Medio siglo de cultura democrática

Descripción del libro

La biografía de Javier Pradera, que es también la crónica de la España que va del tardofranquismo a la democracia.

Este libro se mete en la caja negra de la Transición y la democracia a través de una figura crucial pero aún desenfocada. Javier Pradera tuvo, en palabras de Jordi Gracia, «algo de hechicero de la tribu y algo de tótem enigmático», pero « fue sobre todo un peligroso hombre de acción y pensamiento. Entre un Malraux sin novelería y un Fouché sin codicia, manejó sus múltiples poderes de modo con frecuencia abrasivo pero nunca intransitivo». A través de su biografía de conspirador, editor y columnista, el libro radiografía algunos de los avatares decisivos de la España antifranquista y democrática.

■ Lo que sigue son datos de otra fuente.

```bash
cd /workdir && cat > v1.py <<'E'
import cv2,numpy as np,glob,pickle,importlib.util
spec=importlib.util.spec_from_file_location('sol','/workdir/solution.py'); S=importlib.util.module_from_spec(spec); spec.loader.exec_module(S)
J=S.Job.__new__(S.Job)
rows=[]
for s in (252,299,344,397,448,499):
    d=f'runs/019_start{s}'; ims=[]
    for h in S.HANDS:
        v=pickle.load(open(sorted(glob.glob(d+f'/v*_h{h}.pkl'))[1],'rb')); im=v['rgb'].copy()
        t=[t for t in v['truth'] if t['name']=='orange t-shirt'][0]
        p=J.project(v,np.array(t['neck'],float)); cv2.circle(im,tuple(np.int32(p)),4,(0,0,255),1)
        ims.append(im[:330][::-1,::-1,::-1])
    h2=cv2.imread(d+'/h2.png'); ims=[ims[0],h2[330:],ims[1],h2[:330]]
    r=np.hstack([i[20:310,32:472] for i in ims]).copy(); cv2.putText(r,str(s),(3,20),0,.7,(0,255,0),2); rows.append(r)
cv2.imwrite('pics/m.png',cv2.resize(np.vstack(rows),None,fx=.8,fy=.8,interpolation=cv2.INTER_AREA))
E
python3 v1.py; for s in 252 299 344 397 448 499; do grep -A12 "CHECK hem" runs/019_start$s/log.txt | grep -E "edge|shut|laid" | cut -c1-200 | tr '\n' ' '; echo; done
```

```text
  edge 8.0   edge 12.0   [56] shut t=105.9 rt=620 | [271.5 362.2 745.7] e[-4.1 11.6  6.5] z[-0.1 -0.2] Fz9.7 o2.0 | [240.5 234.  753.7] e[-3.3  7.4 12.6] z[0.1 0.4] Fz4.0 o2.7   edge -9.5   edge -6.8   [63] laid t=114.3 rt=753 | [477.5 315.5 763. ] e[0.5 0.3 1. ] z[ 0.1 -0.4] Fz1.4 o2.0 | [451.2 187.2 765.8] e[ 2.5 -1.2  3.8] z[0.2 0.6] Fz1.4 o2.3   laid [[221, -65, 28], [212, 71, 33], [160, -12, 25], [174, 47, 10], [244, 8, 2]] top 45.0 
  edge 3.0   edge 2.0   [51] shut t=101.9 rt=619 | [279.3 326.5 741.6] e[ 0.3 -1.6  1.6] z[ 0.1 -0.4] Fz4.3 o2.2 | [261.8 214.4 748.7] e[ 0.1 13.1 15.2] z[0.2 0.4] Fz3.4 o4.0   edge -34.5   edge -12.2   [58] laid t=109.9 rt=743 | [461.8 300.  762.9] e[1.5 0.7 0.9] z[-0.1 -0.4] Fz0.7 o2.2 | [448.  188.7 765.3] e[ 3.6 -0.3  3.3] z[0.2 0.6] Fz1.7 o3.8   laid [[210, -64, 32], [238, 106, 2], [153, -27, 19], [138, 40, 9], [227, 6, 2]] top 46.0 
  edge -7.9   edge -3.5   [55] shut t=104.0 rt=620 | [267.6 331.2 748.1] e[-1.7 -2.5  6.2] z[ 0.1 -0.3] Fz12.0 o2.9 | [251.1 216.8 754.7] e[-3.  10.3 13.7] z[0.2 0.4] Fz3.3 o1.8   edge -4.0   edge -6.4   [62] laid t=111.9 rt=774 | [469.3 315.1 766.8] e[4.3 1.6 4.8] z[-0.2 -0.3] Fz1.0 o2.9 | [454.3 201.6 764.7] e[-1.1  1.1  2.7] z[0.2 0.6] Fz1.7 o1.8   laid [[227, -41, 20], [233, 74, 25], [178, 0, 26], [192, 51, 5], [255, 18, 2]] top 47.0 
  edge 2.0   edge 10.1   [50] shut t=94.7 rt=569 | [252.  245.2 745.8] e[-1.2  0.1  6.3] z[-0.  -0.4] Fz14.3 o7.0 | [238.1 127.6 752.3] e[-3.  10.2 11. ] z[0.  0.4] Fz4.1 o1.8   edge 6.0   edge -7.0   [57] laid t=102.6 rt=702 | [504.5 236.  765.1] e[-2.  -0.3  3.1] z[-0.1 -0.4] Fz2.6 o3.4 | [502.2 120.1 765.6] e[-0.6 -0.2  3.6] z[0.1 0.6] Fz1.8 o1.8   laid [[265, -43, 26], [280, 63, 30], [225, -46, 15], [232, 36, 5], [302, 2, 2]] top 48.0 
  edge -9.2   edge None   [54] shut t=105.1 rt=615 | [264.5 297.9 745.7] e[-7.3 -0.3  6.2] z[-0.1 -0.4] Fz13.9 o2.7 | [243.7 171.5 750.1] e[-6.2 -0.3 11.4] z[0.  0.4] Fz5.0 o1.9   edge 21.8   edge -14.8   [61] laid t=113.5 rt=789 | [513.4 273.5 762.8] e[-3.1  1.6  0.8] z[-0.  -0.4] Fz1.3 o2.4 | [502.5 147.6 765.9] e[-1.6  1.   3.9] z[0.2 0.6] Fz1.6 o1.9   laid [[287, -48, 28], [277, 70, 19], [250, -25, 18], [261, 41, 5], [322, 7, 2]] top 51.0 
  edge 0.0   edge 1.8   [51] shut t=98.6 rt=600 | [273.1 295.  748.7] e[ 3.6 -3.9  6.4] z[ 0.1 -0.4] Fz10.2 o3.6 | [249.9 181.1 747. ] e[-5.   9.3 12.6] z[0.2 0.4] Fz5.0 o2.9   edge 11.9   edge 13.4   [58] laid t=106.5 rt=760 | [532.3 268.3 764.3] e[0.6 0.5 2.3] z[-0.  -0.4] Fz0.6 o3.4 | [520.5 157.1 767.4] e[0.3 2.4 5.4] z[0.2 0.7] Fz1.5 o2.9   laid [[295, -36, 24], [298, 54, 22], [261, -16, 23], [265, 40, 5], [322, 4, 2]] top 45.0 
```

Estuvo cerca de Jesús de Polanco incluso antes de la fundación de El País, donde ejerció un liderazgo ideológico fundamental, y fue quien llevó a cabo el aterrizaje de la editorial mexicana Fondo de Cultura Económica en el territorio comanche que era la España de 1963; estuvo desde 1966 al frente de Alianza Editorial –verdadero «portaaviones civilizador para varias generaciones»–, y siguió tan omnipresente en las batallas clandestinas del antifranquismo como en las mutaciones políticas de la Transición, pero siempre entre bambalinas o fuera de foco: ejerció el poder lejos de la burocracia institucional y cerca de la influencia persuasiva y personal, como la que ejerció sobre Felipe González (que por eso cree que Pradera fue «el disco duro de la Transición»). De ahí que este libro examine también el poder cultural de la izquierda durante medio siglo, «porque a Pradera no puede explicársele sin él y porque la izquierda lo tuvo a él como uno de sus nódulos más productivos y eficientes».

A través de numerosos testimonios y documentos, Jordi Gracia reconstruye la trayectoria vital, intelectual, editorial y política de Javier Pradera, que aparece en estas páginas como un personaje complejo y fascinante, que despertó admiración, pero también temor y rencores enconados. 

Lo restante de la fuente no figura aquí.